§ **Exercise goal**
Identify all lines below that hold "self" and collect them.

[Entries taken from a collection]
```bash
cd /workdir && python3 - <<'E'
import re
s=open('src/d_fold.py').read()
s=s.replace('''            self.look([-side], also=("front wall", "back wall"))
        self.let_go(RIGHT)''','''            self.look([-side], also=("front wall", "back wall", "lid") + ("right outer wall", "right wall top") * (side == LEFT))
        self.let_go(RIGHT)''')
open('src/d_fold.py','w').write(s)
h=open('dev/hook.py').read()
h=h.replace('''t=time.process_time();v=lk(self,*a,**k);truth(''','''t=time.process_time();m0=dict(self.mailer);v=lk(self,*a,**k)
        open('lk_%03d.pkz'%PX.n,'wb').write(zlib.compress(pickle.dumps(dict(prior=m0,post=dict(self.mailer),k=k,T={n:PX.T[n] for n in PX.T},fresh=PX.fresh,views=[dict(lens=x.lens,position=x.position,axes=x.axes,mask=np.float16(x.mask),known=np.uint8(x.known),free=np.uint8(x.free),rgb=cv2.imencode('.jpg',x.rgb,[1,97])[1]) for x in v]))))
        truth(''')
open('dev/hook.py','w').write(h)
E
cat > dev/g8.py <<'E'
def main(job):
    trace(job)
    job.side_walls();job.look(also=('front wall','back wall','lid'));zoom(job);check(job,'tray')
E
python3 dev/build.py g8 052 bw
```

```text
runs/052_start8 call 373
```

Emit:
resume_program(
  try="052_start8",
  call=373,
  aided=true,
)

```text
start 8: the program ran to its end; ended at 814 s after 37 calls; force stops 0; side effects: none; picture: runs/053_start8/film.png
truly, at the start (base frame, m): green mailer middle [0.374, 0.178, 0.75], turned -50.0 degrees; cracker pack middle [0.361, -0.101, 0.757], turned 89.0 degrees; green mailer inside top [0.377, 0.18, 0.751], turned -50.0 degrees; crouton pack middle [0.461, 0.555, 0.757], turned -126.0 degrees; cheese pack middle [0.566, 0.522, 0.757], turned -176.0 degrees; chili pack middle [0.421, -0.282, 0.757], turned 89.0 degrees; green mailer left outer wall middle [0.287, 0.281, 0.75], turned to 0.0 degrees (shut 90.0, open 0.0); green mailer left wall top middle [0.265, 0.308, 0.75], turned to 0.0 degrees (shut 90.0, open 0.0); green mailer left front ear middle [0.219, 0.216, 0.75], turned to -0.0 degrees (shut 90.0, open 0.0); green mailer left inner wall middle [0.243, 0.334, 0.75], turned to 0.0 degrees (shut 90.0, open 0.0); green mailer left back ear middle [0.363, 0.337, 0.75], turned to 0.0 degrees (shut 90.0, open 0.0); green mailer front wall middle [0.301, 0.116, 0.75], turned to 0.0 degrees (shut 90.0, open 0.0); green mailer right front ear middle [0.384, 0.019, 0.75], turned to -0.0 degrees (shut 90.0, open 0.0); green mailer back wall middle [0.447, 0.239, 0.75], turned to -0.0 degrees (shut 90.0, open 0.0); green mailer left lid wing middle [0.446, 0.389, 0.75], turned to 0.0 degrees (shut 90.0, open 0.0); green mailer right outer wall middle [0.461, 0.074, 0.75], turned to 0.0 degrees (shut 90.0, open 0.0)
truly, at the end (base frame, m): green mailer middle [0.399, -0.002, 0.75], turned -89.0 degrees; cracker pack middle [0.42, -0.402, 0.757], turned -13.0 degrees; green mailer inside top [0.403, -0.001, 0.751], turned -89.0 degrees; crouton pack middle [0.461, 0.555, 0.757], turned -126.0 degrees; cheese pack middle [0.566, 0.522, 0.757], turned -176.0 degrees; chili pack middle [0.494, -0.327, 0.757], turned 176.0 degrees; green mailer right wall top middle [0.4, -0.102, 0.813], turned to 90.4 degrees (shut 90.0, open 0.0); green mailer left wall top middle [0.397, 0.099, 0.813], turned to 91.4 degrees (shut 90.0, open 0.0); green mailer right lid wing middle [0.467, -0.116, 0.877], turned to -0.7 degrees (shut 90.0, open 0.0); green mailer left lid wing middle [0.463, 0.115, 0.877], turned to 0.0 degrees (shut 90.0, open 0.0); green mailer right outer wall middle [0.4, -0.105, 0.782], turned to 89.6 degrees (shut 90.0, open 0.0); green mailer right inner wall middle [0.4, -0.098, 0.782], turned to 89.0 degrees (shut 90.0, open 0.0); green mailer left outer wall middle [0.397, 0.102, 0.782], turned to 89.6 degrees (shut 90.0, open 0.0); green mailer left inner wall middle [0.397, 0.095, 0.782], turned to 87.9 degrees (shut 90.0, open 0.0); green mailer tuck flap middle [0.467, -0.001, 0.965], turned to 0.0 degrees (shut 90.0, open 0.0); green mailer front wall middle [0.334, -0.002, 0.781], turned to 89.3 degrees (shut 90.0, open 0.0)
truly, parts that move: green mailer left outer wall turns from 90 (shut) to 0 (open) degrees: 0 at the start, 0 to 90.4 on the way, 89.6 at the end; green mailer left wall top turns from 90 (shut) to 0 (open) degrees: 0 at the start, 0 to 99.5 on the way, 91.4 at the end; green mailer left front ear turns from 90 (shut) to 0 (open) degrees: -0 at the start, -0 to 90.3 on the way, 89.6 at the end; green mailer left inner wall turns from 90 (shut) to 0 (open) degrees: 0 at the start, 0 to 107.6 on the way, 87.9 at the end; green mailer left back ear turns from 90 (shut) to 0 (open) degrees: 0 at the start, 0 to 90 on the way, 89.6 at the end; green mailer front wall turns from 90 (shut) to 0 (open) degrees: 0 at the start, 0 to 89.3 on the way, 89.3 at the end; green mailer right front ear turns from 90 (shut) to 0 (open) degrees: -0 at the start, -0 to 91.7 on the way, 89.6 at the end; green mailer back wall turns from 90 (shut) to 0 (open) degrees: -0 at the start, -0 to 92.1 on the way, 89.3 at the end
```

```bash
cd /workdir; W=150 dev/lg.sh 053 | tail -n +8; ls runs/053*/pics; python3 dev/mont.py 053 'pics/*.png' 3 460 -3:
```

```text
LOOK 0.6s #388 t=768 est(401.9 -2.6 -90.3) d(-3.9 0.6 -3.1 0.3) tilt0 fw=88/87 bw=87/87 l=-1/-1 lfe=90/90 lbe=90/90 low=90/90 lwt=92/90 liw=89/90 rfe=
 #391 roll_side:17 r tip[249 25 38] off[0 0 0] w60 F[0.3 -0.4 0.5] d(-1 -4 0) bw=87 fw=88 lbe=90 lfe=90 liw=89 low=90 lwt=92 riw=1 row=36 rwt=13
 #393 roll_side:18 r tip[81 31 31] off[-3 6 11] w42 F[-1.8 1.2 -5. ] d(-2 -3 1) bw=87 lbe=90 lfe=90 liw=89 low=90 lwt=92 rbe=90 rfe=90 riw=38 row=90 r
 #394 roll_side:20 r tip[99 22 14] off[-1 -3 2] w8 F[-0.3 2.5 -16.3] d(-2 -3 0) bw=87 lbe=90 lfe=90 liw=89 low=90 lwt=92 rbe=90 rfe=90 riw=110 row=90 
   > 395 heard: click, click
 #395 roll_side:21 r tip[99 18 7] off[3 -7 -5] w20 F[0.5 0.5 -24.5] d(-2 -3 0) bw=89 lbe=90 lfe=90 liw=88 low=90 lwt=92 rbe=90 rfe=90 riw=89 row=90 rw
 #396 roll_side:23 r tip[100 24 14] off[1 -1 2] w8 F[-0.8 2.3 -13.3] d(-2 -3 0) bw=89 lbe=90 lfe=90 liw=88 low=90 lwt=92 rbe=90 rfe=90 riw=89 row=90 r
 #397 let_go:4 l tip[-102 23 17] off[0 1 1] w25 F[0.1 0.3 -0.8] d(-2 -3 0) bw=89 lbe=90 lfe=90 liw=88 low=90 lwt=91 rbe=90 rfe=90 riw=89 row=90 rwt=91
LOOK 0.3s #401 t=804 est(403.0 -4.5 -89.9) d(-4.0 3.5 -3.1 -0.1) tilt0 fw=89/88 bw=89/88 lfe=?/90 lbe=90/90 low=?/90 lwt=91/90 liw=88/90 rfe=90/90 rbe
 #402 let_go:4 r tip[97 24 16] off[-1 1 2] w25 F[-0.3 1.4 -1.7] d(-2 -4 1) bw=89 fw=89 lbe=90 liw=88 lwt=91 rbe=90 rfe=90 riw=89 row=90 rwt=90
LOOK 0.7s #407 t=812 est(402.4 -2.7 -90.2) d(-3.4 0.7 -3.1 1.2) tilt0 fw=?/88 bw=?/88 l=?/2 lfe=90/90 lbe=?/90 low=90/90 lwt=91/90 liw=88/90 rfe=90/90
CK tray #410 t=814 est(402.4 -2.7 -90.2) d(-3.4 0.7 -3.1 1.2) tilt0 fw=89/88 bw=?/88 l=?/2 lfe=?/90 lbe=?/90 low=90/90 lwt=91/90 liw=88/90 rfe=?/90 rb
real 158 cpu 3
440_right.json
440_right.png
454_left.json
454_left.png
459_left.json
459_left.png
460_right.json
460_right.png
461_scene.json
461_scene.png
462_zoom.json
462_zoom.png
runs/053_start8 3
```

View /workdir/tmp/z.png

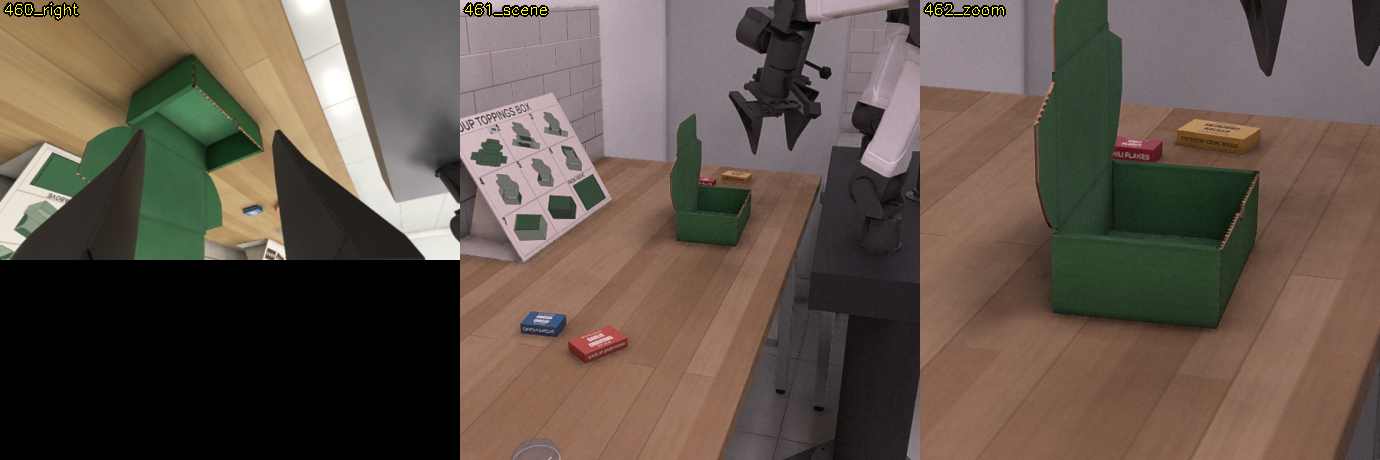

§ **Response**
s=s.replace('''            self.look([-side], also=("front wall", "back wall"))
        self.let_go(RIGHT)''','''            self.look([-side], also=("front wall", "back wall", "lid") + ("right outer wall", "right wall top") * (side == LEFT))
        self.let_go(RIGHT)''')
h=h.replace('''t=time.process_time();v=lk(self,*a,**k);truth(''','''t=time.process_time();m0=dict(self.mailer);v=lk(self,*a,**k)
        open('lk_%03d.pkz'%PX.n,'wb').write(zlib.compress(pickle.dumps(dict(prior=m0,post=dict(self.mailer),k=k,T={n:PX.T[n] for n in PX.T},fresh=PX.fresh,views=[dict(lens=x.lens,position=x.position,axes=x.axes,mask=np.float16(x.mask),known=np.uint8(x.known),free=np.uint8(x.free),rgb=cv2.imencode('.jpg',x.rgb,[1,97])[1]) for x in v]))))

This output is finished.